In an unusual twist of fate, the UK stock market could take a lead over the US this year. Already, the S&P 500‘s down almost 14% this year while the FTSE 100 has only dipped 6.7%.
Last month it was reported that fund managers are overweight on British stocks — marking only the second such occurrence since 2022. Statistics reveal investors are making strategic shifts away from US stocks and into UK equities.
This could lead to a much-needed revival for the FTSE 100 and other UK indexes. So what’s the play?
Here’s my plan.
Seeking value
The 10% trade tariffs placed on the UK last week hurt the domestic market but already things are improving. Now might be the perfect time to seek out some undervalued stocks. At the same time, it may be wise to avoid companies that rely heavily on sales in the US.
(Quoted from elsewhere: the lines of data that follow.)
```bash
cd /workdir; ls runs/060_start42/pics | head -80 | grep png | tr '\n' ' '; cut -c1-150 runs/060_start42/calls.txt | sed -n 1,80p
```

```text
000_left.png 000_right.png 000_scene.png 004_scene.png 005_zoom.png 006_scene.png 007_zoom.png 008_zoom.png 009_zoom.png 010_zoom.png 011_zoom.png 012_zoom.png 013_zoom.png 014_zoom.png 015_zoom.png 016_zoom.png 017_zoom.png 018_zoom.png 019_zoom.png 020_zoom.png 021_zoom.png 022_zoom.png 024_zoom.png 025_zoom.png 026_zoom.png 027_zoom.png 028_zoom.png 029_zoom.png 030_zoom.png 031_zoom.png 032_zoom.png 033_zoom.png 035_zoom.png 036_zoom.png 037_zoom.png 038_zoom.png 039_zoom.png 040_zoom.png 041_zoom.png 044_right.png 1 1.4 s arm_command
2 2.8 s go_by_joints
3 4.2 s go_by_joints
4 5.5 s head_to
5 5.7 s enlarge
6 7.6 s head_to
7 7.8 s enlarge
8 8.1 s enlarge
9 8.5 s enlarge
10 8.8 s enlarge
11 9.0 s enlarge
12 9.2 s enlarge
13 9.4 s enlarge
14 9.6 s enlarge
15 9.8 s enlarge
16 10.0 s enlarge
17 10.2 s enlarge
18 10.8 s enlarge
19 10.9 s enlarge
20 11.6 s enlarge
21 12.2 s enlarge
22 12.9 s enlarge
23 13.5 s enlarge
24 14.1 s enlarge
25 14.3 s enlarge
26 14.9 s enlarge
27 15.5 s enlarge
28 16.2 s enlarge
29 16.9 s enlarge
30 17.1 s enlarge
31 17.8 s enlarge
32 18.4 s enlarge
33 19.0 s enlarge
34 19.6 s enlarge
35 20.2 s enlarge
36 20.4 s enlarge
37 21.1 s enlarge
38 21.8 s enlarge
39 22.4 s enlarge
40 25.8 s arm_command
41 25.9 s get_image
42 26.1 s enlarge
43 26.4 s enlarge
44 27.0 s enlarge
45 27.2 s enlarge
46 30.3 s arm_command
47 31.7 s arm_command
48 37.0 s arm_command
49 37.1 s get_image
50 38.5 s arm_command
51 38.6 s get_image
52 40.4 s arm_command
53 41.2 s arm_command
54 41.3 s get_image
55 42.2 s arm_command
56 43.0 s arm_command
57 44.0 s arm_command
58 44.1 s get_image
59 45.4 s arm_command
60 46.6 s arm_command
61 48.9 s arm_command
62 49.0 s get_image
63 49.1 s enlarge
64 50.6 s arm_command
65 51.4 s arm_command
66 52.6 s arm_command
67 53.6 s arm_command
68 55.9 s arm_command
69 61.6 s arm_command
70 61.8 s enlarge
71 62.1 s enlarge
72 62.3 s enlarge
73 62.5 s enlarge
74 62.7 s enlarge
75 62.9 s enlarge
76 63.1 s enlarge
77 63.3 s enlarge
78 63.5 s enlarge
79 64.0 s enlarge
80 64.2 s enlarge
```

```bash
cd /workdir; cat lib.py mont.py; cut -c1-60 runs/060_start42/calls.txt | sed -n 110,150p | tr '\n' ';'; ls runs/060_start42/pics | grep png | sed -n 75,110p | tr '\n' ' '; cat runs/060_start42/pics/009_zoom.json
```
Here are three relatively insulated UK stocks that may be worth looking closely at for their defensive qualities.
Domestic insurance
As a leading UK insurer, Admiral Group focuses primarily on the domestic market. Insurance is a hugely competitive sector but the company has a decent 4.9% dividend yield and has demonstrated consistent performance, so it could be one to consider for investors seeking stability
Local hospitality
As the owner and operator of the Premier Inn hotel chain, Whitbread has a substantial UK footprint. The company’s implementing an Accelerating Growth Plan, converting underperforming food and beverage sites into higher-profit hotel rooms, which could enhance profitability so may be worth further research.
A food favourite
Tesco (LSE: TSCO) is the nation’s leading supermarket chain and a favourite among shoppers. It commands around 28% of the local market, with a significant presence both physically and online.
With a predominantly UK-based supply chain, it’s well-positioned to avoid the worst effects of US trade policy. It’s for this reason that I think analysts look favourably towards Tesco — due to its minimal reliance on imports, it seems to be less vulnerable to the tariff chaos.
But renewed competition from rival Asda has been weighing heavily on the stock. It’s down 12% in the past month, driven by news that Asda plans to undercut prices and steal back customers. If that happens, it could put pressure on Tesco’s already thin operating margins of only 4%.
It’s enjoyed several years of dividend growth, so I would hate to see it have to cut dividends to save money.
A history of resilience
While competition’s a risk, the retailer’s history suggests strong resilience in the face of such adversity. I’m optimistic it will once again develop a competitive strategy to meet and overcome this challenge.
It’s already announced cost-cutting measures to simplify operations and enhance efficiency. It also aims to ramp up its food waste reduction plans by offering items for free in the run-up to closing time.
For UK investors, domestically-focused companies like Tesco may help to provide a buffer against international trade uncertainties. And as things look to be improving, these companies are well-positioned to benefit from a UK stock market rally.